A human-made canteen for wild elephants

By YANG WENMING and XU QIAN / 10-25-2018 / (Chinese Social Sciences Today)

An Asian elephant in Xishuangbanna, Yunnan Province Photo: XINHUA
 


 

Elephant habitats have shrunk for hundreds of years due to human encroachment, displacing China’s last remaining Asian elephants to the forested area in southwestern Yunnan Province. In 1958, China established a natural conservation zone in Xishuangbanna, where governments adopted rescue and protection measures when wild Asian elephants were on the edge of dying off within the country.


“At that time, there were vast forests and sufficient food for wild Asian elephants to survive. Local governments didn’t restrict the scope of elephants’ activities, even though the animals sometimes raided crops in villages. Instead, they resettled the farmers living within the conservation zone and compensated the farmers on the zone brink, thus seeking a harmonious human-elephant relationship,” said Chen Mingyong, director of the Research Center for Asian Elephants at Yunnan University. However, land development in the tropical area became prevalent and the tropical forests outside the conservation zone gave way to cash crops, such as rubber and tea. Asian elephants didn’t eat these cash crops, making the dense artificial vegetation no more than a green desert.


The consistent conservation led to a growth in the elephant population. Also, forests replaced the wasteland, grasslands and sparser forests within the protected zone, leaving fewer choices and lower quantities for the wild elephants’ diet. More elephants were forced to wander into villages due to a lack of food, and they started to eat crops. Villagers had a fear of elephants because elephant attacks caused many human injuries and deaths. The wild animal, normally considered by local people an auspicious symbol, became a source of bitterness.

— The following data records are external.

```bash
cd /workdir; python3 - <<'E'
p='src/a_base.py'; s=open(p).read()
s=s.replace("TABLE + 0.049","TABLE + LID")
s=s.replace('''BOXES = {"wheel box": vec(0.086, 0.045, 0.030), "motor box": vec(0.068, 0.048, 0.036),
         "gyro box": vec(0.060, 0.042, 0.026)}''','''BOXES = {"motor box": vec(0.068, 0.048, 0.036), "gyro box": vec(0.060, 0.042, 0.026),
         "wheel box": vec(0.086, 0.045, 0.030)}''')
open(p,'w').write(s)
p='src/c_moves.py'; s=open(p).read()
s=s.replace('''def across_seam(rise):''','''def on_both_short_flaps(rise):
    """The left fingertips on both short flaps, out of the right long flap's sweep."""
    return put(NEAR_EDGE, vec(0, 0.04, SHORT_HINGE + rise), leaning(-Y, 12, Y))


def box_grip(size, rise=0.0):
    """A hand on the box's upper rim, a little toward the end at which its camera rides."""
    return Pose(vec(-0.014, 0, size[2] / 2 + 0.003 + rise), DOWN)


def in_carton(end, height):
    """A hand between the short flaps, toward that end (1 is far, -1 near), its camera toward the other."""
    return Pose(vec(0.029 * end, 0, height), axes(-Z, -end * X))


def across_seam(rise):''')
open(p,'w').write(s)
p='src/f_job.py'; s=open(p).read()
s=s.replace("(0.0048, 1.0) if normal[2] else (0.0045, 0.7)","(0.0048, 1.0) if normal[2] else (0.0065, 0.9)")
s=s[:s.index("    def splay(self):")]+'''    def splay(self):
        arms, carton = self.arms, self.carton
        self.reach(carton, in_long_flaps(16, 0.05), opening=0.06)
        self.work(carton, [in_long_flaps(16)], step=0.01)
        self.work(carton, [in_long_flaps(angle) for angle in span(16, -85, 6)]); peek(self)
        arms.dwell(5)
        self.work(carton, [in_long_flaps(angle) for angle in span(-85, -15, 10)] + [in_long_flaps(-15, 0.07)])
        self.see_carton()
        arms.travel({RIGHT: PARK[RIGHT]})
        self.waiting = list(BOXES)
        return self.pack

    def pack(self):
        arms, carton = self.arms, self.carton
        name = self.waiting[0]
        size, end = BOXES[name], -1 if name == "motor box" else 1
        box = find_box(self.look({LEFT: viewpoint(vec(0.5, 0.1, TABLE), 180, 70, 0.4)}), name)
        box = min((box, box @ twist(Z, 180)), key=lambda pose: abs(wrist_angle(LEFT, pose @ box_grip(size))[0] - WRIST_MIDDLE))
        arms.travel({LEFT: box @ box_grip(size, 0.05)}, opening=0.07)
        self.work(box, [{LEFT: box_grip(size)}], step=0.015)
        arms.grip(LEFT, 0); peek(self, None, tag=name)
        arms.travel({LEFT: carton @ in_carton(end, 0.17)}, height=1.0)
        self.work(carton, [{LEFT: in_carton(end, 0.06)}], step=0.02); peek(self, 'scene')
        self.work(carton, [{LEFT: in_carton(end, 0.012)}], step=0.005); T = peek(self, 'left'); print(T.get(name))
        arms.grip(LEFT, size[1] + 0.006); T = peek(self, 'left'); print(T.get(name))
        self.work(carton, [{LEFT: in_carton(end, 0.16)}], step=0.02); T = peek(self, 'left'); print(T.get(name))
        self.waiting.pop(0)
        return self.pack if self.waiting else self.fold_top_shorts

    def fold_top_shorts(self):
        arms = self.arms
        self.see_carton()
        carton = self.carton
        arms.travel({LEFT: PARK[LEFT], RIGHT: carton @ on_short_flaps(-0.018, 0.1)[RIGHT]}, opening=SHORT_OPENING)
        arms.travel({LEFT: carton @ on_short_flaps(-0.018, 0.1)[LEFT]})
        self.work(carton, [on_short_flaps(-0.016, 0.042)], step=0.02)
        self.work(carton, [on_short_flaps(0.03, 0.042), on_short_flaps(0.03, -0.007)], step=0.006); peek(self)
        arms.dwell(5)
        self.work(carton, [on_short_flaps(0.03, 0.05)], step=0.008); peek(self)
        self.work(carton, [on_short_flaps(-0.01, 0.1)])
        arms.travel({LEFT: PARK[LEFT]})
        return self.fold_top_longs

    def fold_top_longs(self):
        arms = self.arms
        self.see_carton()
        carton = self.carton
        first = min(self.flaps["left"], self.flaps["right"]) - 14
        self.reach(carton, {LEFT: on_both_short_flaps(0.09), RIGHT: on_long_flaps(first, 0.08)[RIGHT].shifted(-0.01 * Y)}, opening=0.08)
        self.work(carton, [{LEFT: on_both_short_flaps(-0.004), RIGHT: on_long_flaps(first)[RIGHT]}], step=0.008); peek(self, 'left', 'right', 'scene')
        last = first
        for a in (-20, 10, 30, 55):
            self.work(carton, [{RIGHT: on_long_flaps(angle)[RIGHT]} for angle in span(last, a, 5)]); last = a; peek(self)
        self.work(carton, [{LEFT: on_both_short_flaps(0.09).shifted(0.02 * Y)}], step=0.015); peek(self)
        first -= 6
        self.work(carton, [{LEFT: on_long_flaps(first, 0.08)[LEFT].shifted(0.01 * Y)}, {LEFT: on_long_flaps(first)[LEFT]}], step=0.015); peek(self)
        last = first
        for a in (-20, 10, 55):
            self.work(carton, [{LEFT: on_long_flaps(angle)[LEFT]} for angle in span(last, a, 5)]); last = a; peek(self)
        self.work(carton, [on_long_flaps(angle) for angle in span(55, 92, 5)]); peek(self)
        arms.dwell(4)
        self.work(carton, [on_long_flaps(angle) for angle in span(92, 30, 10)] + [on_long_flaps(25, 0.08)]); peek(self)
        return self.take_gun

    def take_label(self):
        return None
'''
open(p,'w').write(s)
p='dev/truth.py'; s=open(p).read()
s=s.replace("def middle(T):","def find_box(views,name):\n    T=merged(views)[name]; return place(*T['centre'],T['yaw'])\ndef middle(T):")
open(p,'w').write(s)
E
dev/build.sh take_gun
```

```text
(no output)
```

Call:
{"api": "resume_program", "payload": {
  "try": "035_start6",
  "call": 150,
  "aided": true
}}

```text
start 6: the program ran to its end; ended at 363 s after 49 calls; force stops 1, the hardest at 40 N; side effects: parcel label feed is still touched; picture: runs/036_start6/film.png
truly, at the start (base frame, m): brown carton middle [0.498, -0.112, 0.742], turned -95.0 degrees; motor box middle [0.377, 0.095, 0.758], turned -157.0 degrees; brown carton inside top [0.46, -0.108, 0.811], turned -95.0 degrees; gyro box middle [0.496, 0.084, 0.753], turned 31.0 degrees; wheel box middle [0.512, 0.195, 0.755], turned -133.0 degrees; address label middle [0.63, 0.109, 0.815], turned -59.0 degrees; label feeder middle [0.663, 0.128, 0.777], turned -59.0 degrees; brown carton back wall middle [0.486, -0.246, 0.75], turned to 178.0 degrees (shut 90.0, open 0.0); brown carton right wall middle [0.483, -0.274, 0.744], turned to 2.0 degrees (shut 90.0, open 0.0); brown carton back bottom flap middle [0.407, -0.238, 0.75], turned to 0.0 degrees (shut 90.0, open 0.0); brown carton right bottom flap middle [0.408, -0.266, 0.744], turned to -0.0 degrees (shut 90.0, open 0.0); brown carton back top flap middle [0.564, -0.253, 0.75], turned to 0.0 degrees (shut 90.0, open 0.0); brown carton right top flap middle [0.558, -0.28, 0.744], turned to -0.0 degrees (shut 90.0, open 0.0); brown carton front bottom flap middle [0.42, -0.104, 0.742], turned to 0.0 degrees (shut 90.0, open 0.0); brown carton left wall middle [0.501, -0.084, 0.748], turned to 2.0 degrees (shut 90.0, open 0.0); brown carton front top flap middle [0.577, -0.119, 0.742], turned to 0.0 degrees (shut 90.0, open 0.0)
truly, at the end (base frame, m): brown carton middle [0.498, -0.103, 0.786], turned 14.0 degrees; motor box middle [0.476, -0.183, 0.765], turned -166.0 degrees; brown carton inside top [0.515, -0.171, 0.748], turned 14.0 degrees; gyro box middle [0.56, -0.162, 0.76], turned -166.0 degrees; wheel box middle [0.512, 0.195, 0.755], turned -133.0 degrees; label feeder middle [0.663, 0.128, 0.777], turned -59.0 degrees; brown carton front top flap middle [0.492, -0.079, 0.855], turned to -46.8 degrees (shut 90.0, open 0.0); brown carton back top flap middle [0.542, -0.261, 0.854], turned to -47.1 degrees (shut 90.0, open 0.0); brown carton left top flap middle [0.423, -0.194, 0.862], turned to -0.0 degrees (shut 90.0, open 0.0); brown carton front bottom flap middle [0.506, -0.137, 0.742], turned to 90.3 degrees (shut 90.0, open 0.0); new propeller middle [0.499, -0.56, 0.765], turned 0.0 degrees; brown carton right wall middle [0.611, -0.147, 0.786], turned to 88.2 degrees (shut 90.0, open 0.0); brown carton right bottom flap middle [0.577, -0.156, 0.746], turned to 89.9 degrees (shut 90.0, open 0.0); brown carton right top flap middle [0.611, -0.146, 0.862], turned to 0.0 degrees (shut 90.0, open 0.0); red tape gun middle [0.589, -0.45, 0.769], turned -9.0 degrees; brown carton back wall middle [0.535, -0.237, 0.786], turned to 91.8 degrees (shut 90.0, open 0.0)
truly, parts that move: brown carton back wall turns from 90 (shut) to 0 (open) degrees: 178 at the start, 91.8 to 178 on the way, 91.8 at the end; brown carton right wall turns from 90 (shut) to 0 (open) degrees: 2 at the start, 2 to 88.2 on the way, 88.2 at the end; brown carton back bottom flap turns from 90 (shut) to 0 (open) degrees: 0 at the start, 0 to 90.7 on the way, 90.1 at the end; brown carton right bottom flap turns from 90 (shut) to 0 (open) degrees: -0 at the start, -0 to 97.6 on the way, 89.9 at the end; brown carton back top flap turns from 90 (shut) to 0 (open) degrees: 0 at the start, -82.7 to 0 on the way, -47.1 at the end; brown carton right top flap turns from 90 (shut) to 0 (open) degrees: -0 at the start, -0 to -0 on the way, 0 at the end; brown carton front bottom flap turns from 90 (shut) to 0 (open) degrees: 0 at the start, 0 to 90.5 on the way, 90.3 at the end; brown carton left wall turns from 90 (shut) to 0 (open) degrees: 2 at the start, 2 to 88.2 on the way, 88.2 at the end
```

The human-elephant conflict became a challenge for Asian elephant conservation. Since 2000, Xishuangbanna Prefecture has grown a food base area for wild elephants within the conservation zone as a solution to the problem. This human-made “elephant canteen” expanded to nearly 700 square kilometers, attracting wild elephants as well as other species such as Indian bison, sambars, scorpions and macaques.


Initially, the base mainly had corn and sugar cane, but Guo Xianming, a senior engineer of the Management Bureau of Xishuangbanna Conservation Zone, found that “the elephants have changed their eating habit from the consumption of wild plants to a preference for crops.”
Starting in 2007, the canteen no longer grew crops, instead retaining the edible plants that were previously distributed in the area. It also grew more other fodder that elephants like, such as wild bananas and tiger grass.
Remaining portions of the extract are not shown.